17.1.13

Y si no hay mañana?



Oscurecía y aún no terminaba el trabajo pendiente, lo había dejado para después y ahora me tocaba hacer lo imposible por acabar, siempre dejo las cosas para el final, no entiendo porque lo hago, aún así ya no tiene remedio, debo entregarlo a primera hora de la mañana.

Después de varias horas y agotar mi cerebro, aparte de casi sacar humo al teclado, sólo falta imprimir, es a color, por la cantidad de imágenes que lleva, nada, no logro hacer que la impresora haga su trabajo, enfadada y sin ganas de perder tiempo, me decido buscar un café internet.

Doy vueltas por la colonia y no encuentro un lugar abierto, me toca manejar unos kilómetros más para buscar el sitio, es muy importante que entregue el trabajo. 

Más de media hora y por fin encuentro uno, estaciono mi auto cerca de la puerta de acceso y tomo la memoria USB, por las prisas me olvido de mi cartera.

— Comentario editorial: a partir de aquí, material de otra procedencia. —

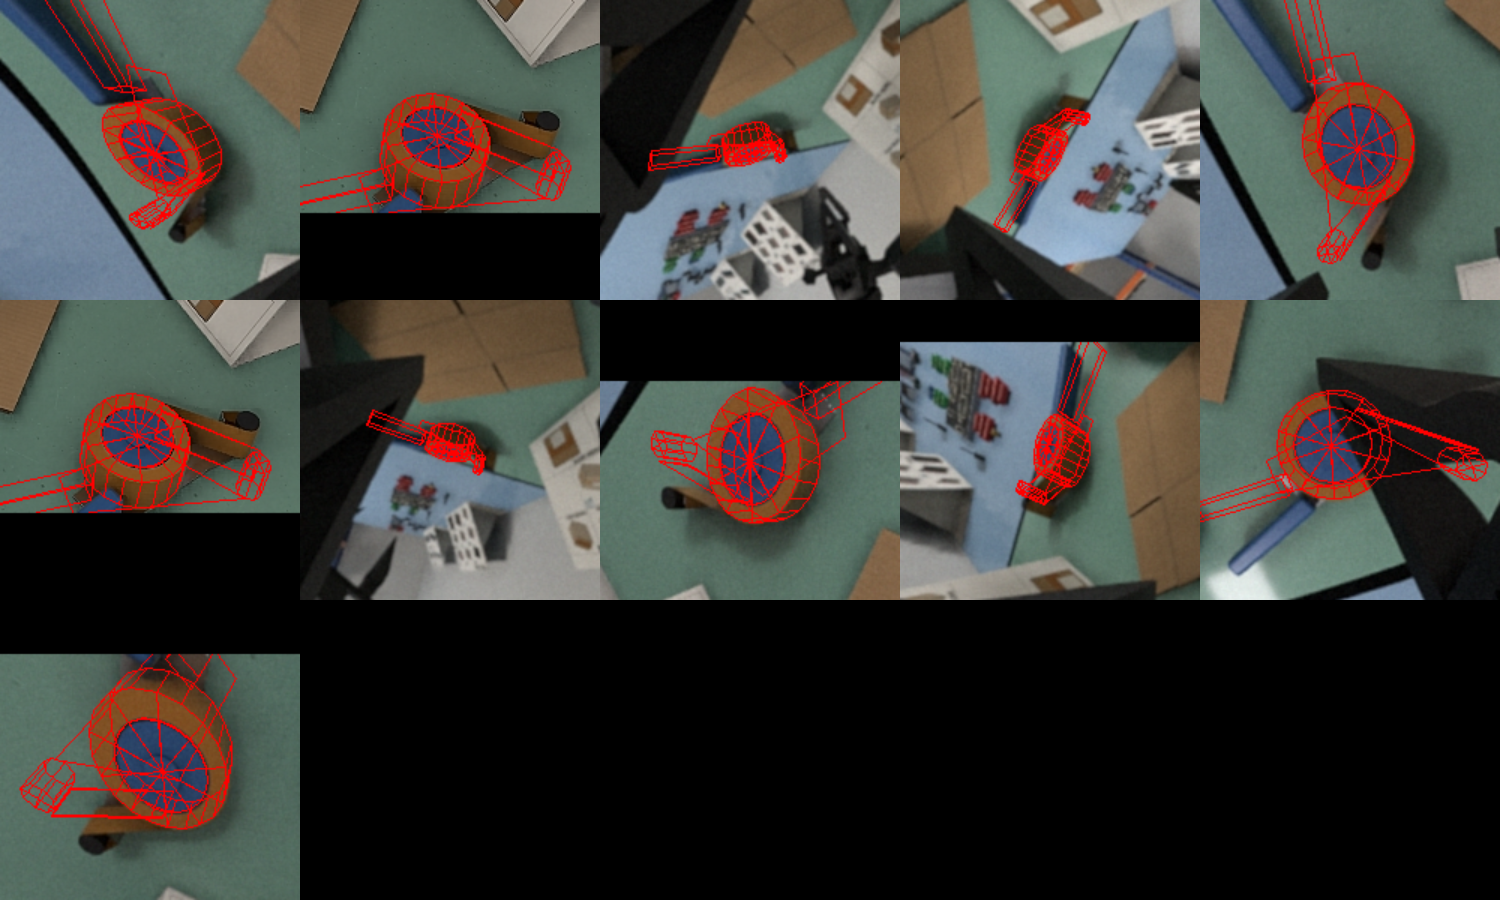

Cuando abro la puerta, tengo esa pequeña sensación de peligro, pero no hago caso, ya estoy ahí y necesito imprimir, dirijo mis pasos al mostrador y solicito la ayuda del dependiente, nada, no obtengo respuesta, solo veo sus ojos muy abiertos, vuelvo a insistir y nada, el hombre parece de piedra, no se mueve, no habla y no me hace caso.

Enfadada, exijo hablar con el encargado del lugar, obtengo lo mismo, ni un sólo movimiento del empleado, necesito las impresiones y me decido a controlar el enfado que ya amenaza con explotar, me doy media vuelta y sólo me repito en la mente, calma, calma, no, el enfado ha sido mayor que cualquier razonamiento.

Camino por el lugar buscando al encargado y los veo, hombres armados estaban asaltando el lugar, mi enfado desapareció y el miedo se apoderó de mi, recé en mi mente, recordé a mi familia, a mis seres queridos y me despedí de ellos, sabía que era mi fin, nos pusieron a todos juntos en una pieza y estuvimos demasiado tiempo encerrados, al final y después de haber vaciado casi por completo el lugar y llevarse las identificaciones de cada uno de los que estaban en el lugar, para evitar una denuncia, llegaron a mí, no la llevaba y su enfado hizo que me empujaran, caí al tiempo que uno de ellos toma a la chica del mostrador que empezó a llorar y se la llevan, se marchan tranquilos por la puerta principal, entre sus bromas y sonrisas.

Tiemblo al recordarlo, salí de ahí como pude y abordé mi auto, manejé con tanta prisa que llegué en pocos minutos a la seguridad de mi hogar, lloraba, no por el susto, sí por ella.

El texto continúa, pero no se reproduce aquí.